Entre prazos, telas e listas intermináveis, o movimento representa uma pausa estratégica: um convite para desacelerar, viver com mais presença e saborear os pequenos prazeres. 

Não se trata de largar tudo e fugir para o campo, mas de encontrar um compasso gentil no ritmo diário, seja apreciando o café da manhã sem pressa ou priorizando momentos de silêncio. 

Muito além de uma tendência, o slow living é uma escolha consciente, capaz de transformar espaços, rotinas e até a forma como se enxerga o tempo. 

Afinal, a pressa pode ser inimiga não só da perfeição, mas também do bem-estar. Saiba mais nas linhas a seguir! 

Leia também: 

Devagar se vive melhor: as origens e o manifesto do slow living 

Pessoa relaxa em poltrona em ambiente minimalista, com luz suave e decoração clean, transmitindo a essência do slow living
Silêncio, luz suave e presença plena: no slow living, cada segundo vale ouro (Projeto: Portobello

Carl Honoré, um dos principais entusiastas do conceito e autor do best-seller Devagar: como um movimento está desafiando o culto da velocidade, conta em suas obras que o slow living tem origem italiana e questiona a pressa que domina o mundo contemporâneo.  

Conforme o escritor, tudo começou em 1986, quando o ativista Carlo Petrini se levantou contra a abertura de um fast food em Roma.
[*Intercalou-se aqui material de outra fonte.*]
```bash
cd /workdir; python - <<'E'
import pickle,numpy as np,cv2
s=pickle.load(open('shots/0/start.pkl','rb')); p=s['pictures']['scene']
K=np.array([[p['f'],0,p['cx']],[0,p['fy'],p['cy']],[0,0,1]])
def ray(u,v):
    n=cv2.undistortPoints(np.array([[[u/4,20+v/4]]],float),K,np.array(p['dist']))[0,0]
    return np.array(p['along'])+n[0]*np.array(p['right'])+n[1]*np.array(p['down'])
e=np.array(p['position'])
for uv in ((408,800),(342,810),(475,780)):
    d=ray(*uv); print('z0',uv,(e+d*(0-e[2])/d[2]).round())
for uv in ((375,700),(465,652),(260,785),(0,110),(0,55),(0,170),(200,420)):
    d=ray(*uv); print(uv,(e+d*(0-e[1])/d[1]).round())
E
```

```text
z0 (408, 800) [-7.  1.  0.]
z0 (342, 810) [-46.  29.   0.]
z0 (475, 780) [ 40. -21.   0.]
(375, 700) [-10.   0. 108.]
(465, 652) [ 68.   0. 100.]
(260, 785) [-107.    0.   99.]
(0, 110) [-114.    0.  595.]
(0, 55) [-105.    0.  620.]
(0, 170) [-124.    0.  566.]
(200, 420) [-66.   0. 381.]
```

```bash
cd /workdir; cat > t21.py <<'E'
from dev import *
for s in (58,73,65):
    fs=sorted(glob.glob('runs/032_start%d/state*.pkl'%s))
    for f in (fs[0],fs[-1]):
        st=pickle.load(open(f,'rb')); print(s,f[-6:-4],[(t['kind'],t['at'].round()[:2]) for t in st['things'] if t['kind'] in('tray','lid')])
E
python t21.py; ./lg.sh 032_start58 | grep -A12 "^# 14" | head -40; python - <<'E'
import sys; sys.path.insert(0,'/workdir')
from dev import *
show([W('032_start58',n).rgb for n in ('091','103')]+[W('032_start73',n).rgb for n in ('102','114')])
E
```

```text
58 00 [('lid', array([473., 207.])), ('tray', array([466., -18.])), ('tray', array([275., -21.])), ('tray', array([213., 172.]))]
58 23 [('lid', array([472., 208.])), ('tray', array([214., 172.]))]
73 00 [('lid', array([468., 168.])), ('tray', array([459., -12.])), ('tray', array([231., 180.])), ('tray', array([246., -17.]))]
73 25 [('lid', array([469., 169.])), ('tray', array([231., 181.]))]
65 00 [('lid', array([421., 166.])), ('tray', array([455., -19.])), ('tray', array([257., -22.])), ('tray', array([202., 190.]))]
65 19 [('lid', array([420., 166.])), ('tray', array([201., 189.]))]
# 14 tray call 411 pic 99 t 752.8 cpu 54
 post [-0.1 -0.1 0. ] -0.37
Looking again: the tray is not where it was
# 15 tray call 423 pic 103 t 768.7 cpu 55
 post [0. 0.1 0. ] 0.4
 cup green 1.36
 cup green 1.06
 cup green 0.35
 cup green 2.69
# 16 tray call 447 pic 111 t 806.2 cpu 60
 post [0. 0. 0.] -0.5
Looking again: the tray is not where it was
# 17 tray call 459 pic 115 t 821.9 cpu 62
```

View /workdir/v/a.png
Ele defendia que comer não é só necessidade, mas sim um ritual que pede tempo, prazer e respeito à natureza. Assim nasceu o slow food, valorizando produtores locais, sazonalidade e sustentabilidade. 

A ideia logo se espalhou: chegou à moda (slow fashion), à medicina (slow medicine) e às cidades (slow cities), até virar o conceito amplo de slow living. Mais que uma tendência, é um convite a viver com propósito, presença e espaço para o essencial. 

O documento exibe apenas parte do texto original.